29/09/2021 às 19:38 Hipnose

Psicanálise e comportamentos abusivos

Dentre os comportamentos abusivos, um dos que mais matam pessoas no mundo é a violência contra mulheres. Vamos entender um pouco mais desse cenário? Então vem com a gente!

Violência contra a mulher

A violência contra a mulher é considerada um problema de saúde pública e uma violação dos direitos humanos. Tal fenômeno violento ocorre de forma silenciosa e bastante frequente desde longa data, em todo o mundo. Pesquisas no Brasil mostraram que cerca de 20% dos homens cometem violência contra suas parceiras íntimas ao longo da vida, número que aumenta para 42% na África do Sul. A violência contra mulheres é o tipo de violência que mais mata em mulheres entre 15 a 44 anos de idade, mais do que as mortes por câncer, malária, os acidentes de carro e as guerras. Dentre as formas de agressão contra a mulher, temos: assassinatos, estupros, abusos físicos, sexuais e emocionais, prostituição forçada, mutilação genital, violência racial e muitas outras. A ausência de informações suficientes que reflitam sobre a origem e as consequências desse tipo de violência, principalmente por parte dos homens que a protagonizam.

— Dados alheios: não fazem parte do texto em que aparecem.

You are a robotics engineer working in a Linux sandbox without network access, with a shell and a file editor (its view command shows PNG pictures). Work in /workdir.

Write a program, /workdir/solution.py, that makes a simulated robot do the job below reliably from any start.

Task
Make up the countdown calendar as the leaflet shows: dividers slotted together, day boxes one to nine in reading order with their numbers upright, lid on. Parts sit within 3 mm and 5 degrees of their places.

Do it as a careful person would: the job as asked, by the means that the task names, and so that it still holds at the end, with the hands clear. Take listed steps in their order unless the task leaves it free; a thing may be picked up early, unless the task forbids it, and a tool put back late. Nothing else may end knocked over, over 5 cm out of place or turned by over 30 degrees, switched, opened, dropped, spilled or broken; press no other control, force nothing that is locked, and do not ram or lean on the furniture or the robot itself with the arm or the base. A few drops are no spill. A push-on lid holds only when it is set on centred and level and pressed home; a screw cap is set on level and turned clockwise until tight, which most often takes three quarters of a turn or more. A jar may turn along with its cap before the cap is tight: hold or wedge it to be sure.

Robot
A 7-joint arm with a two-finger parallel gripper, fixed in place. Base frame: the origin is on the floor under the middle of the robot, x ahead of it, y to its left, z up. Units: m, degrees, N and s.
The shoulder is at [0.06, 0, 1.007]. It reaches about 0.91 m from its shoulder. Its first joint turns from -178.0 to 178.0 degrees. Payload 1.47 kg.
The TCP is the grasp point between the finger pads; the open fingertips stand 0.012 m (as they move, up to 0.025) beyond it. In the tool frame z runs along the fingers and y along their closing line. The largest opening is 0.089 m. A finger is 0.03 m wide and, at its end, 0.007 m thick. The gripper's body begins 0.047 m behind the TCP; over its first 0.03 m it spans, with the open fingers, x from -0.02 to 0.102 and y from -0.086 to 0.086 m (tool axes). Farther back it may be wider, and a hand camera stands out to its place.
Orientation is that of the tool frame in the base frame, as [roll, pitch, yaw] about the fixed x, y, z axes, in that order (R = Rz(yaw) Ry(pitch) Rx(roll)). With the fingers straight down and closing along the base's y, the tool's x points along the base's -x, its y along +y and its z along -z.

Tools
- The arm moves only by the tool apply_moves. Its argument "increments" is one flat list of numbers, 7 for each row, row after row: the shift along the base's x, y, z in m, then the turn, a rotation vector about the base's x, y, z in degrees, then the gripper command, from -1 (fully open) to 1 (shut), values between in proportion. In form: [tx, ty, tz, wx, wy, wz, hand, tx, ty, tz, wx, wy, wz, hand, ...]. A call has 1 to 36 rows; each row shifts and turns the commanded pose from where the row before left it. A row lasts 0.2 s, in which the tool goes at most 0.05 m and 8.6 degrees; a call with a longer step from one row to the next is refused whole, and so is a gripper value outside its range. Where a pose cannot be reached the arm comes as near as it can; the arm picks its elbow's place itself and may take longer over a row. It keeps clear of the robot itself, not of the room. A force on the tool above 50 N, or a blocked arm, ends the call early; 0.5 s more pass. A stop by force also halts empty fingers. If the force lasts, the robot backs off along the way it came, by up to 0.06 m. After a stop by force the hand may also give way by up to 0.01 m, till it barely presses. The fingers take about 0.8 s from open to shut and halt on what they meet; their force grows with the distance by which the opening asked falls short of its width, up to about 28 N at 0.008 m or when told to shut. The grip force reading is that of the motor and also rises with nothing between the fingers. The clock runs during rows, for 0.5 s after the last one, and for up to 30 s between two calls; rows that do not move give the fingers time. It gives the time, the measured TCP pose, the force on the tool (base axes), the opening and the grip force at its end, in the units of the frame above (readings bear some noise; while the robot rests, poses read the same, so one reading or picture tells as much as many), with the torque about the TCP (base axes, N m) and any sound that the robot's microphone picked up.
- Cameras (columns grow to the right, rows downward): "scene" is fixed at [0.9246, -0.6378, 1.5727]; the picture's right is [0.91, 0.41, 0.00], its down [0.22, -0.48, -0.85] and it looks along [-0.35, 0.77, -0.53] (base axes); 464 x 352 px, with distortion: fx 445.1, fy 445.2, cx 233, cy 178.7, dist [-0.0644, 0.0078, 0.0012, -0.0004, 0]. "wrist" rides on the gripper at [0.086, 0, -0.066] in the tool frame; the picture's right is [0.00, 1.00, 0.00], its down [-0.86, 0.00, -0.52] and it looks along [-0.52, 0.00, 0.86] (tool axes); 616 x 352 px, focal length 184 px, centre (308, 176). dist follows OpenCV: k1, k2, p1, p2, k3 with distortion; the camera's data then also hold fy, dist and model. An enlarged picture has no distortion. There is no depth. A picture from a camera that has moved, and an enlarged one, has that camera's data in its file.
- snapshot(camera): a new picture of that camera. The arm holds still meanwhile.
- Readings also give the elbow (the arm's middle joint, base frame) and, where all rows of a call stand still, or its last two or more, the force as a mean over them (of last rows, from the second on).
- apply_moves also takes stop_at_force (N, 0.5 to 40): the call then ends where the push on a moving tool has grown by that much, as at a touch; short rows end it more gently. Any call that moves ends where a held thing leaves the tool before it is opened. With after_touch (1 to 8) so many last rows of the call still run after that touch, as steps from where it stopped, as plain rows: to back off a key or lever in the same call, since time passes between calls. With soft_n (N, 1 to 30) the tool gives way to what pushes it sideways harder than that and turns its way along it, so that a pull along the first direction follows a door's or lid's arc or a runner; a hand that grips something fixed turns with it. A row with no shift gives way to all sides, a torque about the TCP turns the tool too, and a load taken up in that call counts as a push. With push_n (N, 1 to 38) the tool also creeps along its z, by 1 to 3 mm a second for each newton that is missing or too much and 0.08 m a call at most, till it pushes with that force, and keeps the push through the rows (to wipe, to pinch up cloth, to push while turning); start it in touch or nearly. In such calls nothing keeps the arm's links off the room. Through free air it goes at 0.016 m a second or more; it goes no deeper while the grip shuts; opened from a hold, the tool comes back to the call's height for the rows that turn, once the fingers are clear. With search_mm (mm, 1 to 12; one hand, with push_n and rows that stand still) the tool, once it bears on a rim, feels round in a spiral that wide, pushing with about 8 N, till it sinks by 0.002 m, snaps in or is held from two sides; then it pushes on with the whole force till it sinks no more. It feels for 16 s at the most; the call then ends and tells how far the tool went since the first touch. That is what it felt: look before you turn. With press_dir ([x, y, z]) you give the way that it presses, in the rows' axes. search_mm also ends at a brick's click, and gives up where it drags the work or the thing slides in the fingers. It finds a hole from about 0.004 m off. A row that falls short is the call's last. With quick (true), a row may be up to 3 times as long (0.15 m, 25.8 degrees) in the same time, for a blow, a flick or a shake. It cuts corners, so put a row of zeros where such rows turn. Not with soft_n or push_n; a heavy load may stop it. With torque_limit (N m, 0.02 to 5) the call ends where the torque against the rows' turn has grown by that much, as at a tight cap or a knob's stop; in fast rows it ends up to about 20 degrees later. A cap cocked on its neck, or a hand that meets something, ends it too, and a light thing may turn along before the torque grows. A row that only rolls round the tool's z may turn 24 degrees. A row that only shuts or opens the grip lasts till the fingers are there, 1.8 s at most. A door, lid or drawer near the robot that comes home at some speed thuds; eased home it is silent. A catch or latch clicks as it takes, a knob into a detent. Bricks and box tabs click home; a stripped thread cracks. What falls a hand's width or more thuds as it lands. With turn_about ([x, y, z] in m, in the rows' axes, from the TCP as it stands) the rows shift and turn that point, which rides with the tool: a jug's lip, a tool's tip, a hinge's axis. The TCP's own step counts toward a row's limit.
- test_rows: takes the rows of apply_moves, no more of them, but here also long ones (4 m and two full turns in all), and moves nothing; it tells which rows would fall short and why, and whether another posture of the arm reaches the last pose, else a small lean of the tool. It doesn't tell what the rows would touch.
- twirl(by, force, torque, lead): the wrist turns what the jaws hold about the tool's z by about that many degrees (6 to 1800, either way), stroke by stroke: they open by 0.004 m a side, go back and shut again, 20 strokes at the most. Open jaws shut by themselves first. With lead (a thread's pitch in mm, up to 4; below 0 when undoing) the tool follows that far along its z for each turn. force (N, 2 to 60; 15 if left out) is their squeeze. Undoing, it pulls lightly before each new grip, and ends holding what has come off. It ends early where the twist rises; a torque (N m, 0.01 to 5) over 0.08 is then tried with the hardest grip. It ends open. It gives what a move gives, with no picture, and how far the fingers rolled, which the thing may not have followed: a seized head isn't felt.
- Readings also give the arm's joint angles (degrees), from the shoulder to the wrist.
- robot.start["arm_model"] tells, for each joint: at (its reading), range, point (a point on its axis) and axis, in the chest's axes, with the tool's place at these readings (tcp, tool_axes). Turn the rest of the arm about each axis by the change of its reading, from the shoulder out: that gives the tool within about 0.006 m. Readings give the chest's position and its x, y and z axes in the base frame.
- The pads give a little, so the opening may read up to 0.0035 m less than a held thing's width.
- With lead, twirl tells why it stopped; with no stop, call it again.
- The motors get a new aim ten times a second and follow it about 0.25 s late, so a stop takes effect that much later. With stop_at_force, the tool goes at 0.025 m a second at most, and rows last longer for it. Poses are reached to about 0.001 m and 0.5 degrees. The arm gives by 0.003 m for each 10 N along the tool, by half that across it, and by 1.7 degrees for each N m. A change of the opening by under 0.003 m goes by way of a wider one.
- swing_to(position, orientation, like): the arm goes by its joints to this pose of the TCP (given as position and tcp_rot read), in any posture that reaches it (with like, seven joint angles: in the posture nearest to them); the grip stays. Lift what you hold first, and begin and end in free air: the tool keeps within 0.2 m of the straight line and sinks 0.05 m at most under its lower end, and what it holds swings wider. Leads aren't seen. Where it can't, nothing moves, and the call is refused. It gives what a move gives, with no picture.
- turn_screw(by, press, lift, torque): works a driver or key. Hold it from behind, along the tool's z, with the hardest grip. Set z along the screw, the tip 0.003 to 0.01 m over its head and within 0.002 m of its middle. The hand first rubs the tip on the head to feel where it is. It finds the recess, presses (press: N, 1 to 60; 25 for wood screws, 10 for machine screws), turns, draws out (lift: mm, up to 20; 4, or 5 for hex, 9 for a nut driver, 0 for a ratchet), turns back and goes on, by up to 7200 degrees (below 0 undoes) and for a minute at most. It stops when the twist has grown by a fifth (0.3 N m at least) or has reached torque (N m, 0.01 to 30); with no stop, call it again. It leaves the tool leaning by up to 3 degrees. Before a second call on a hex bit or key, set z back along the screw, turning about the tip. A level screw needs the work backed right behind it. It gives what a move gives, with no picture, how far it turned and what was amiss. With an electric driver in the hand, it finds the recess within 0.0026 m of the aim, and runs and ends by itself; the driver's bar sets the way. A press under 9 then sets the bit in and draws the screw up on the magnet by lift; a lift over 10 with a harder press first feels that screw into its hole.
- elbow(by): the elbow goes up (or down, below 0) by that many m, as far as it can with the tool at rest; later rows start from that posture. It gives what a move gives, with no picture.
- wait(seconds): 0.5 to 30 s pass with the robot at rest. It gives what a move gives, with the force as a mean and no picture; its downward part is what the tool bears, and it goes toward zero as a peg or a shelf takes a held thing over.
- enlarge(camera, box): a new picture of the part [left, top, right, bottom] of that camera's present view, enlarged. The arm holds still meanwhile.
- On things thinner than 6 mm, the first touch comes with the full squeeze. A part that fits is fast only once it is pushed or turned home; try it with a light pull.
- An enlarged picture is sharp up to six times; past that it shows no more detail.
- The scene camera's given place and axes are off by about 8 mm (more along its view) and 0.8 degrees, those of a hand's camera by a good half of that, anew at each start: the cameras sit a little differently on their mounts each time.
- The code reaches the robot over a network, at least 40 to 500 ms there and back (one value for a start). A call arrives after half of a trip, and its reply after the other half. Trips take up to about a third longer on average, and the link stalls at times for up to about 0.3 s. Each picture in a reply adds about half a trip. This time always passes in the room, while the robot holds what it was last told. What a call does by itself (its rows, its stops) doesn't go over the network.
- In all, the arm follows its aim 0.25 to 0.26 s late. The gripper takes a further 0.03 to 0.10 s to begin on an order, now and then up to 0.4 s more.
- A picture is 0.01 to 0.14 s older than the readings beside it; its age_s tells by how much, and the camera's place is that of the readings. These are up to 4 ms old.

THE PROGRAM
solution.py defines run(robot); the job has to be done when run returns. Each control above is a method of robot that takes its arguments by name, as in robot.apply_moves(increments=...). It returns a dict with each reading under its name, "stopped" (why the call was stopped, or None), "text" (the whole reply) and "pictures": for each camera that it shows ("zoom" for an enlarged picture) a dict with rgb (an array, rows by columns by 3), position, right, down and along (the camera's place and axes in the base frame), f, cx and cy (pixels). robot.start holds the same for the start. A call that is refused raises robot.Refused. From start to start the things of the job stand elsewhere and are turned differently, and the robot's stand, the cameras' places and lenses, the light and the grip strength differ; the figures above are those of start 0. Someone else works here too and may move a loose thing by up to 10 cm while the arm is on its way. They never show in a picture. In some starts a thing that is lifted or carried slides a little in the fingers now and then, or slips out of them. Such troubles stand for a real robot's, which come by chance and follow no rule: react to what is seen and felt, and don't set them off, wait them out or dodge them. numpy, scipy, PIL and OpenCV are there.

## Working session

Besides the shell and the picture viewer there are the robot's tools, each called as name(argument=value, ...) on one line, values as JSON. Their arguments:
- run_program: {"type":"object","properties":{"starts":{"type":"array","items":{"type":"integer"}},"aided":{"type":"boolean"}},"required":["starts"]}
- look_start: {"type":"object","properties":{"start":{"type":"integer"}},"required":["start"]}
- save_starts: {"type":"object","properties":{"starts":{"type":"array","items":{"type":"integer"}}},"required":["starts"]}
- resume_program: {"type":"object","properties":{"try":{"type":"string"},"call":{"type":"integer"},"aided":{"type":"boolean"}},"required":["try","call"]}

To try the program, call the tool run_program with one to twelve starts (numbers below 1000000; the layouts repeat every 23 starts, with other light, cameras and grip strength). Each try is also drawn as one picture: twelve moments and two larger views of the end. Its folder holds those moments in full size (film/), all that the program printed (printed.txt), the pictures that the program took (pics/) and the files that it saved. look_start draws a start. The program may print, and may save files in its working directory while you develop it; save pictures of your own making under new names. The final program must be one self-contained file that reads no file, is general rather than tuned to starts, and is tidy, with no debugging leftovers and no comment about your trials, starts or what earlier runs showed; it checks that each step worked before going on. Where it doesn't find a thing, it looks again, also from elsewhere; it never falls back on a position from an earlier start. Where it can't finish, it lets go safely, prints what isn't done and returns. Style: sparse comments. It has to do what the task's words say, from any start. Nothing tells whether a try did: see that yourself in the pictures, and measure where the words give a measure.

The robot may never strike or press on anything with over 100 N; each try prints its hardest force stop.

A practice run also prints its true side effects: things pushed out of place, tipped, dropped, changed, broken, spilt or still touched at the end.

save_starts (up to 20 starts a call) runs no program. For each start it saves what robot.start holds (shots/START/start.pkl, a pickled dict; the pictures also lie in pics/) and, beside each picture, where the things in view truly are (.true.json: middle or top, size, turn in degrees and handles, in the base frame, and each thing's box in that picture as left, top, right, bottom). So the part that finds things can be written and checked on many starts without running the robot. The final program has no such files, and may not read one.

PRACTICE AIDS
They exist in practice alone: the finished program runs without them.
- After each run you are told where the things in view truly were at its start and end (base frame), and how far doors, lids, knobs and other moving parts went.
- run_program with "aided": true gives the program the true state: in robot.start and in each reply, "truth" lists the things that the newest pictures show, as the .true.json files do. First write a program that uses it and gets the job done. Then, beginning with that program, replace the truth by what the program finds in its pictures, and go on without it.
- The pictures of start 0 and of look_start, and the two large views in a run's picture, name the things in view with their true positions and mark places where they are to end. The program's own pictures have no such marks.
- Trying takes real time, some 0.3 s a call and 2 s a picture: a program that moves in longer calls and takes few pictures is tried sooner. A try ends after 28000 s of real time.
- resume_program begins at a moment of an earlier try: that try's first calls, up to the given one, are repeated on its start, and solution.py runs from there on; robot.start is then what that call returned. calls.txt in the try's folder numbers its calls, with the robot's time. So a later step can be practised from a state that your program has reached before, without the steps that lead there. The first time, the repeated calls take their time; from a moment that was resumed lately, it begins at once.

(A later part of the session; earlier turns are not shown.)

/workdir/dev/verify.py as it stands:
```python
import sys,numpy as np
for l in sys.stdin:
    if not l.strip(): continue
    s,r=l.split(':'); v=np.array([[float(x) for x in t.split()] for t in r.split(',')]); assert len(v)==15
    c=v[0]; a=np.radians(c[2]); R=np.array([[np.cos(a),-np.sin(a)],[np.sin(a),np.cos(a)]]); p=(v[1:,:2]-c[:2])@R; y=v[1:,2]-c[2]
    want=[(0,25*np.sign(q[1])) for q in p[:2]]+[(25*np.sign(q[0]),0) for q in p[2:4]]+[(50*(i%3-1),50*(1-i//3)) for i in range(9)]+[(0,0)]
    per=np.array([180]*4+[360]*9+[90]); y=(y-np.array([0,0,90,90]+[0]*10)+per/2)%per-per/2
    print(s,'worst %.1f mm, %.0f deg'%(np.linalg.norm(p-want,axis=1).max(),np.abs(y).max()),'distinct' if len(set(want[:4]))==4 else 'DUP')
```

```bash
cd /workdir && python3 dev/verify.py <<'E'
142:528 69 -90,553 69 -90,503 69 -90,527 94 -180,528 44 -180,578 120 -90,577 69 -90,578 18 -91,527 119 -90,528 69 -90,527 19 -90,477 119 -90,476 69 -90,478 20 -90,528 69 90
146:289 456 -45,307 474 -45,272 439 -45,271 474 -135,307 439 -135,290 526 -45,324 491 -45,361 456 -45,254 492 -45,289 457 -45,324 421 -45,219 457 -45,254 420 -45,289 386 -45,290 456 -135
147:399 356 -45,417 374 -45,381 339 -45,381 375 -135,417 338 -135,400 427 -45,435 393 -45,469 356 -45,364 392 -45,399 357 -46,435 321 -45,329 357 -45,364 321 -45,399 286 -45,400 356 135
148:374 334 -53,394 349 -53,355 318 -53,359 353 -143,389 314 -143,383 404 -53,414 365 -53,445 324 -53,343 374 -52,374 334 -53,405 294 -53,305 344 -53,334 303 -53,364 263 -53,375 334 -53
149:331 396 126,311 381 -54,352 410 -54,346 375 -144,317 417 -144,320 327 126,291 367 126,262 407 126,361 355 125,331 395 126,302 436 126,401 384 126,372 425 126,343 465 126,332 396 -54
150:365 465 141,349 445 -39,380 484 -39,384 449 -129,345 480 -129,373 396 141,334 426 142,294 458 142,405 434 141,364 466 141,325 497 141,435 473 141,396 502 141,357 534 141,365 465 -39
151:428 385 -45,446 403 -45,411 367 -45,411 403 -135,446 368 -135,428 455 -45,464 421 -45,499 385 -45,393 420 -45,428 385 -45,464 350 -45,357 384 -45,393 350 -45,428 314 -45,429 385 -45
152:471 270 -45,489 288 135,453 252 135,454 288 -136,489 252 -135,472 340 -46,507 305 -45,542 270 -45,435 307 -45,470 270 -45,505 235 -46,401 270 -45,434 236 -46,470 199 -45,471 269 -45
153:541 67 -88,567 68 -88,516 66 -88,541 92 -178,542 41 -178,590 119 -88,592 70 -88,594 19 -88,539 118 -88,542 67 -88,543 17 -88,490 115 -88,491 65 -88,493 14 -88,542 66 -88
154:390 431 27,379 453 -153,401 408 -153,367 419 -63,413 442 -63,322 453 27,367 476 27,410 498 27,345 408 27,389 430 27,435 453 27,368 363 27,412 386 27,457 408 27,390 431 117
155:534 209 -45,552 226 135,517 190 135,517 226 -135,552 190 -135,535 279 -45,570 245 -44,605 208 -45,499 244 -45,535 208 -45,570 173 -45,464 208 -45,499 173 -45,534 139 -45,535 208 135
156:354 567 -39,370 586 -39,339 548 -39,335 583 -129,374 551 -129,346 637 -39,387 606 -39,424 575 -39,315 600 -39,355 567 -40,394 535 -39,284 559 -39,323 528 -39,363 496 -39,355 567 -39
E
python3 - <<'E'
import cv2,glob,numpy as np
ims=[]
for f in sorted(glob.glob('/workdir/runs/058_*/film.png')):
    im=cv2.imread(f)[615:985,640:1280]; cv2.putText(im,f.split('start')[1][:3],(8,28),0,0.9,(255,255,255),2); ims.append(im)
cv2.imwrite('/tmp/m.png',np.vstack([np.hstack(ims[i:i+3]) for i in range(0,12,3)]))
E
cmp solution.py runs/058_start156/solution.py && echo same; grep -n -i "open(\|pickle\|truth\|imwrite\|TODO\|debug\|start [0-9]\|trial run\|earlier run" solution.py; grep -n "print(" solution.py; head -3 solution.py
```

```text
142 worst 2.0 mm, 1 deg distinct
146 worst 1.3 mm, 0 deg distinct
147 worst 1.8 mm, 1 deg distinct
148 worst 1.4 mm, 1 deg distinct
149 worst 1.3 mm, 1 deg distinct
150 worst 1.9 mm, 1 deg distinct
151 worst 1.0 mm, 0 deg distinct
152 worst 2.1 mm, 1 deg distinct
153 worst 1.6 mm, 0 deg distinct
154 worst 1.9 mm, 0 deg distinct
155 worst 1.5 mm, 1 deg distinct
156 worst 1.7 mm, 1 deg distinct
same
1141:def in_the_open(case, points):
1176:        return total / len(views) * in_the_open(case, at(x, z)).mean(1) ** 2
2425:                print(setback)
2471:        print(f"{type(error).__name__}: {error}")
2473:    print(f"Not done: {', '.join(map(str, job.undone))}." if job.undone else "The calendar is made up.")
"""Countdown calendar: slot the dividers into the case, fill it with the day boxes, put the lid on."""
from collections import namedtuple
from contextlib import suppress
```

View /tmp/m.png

Política Nacional de Enfrentamento à Violência contra Mulheres

Segundo a Política Nacional de Enfrentamento à Violência contra Mulheres, homens e mulheres sofrem violência de forma diferenciada, ao passo que homens tendem a ser vítimas nos espaços públicos, as mulheres são atingidas cotidianamente dentro de seus próprios lares, geralmente, por seus companheiros e familiares, como mostram estudos populacionais e em serviços de saúde. A violência contra a mulher, de acordo com as Nações Unidas (1993), se relaciona com quaisquer atos violentos que se baseiem no gênero, que provoque ou tenha probabilidade de provocar, danos físicos, sexuais e/ ou psicológicos, incluindo a ameaça para a prática dos referidos atos, a coerção ou privação arbitrária da liberdade em ambiente privado ou público, um fenômeno que alcança mulheres de todas as classes sociais, origens, regiões, estados civis, escolaridades, raças, orientações sexuais e idades.

Mapa da violência

Segundo o Mapa da Violência de 2015, o Brasil encontrava-se com uma taxa de 4,8 homicídios para cada 100 mil mulheres, ocupando a 54ª posição em um grupo de 83 países. Apenas El Salvador, Colômbia, Guatemala e a Federação Russa evidenciam taxas superiores às taxas brasileiras.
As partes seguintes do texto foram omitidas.